The government is also aware of the limitations. The Ministry of Employment and Labor promised to come up with measures after admitting that just 16.8 percent of 814,000 public hires last month found jobs in the private sector. The budgetary waste is more serious among local governments and public enterprises. Despite colossal spending to increase births, the fertility rate falls deeper into the zero territory.

The tax burden rate, or ratio of taxation against national income, hit 21 percent last year. The government is liberal with fiscal spending. On top of the supersized budget of 470 trillion won ($394 billion) for 2019, the government proposes a supplementary budget of 6.7 trillion won.
It has been seeking an extraordinary budget for three years in a row. The International Monetary Fund (IMF) has advised that there is still room for fiscal expansion in the case of Korea, but that does not justify reckless spending. It recommends increased spending to bolster growth potential to avoid a structural slowdown. Yet the spending plans have been invested for future growth.

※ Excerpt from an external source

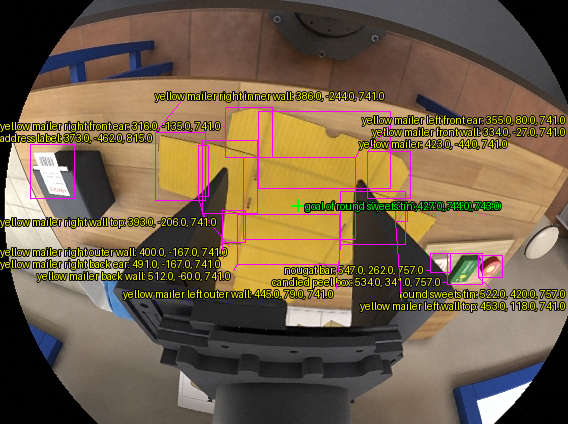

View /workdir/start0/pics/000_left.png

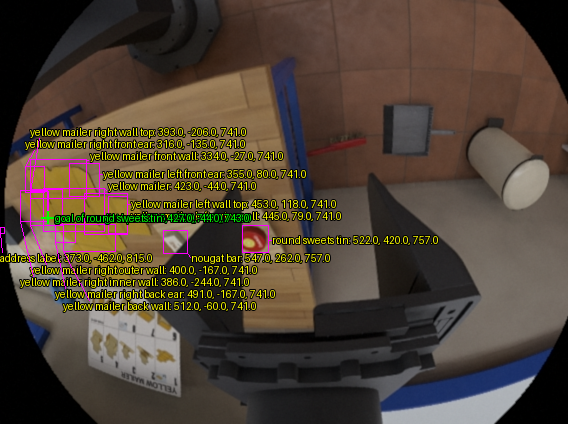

Tax collection has been slow so far this year due to deterioration in corporate and individual income. Individual income has been stagnant, while the combined operating profit of the top 30 companies was halved from a year ago in the first quarter. A decline in earnings also reduces tax revenue.

It is a dangerous self-delusion to rely on public finance. In 10 years, Korea’s working population will thin sharply while those on welfare will surge. Public finance must be structured with far-sighted regard for demographic factors and a slow-moving economy.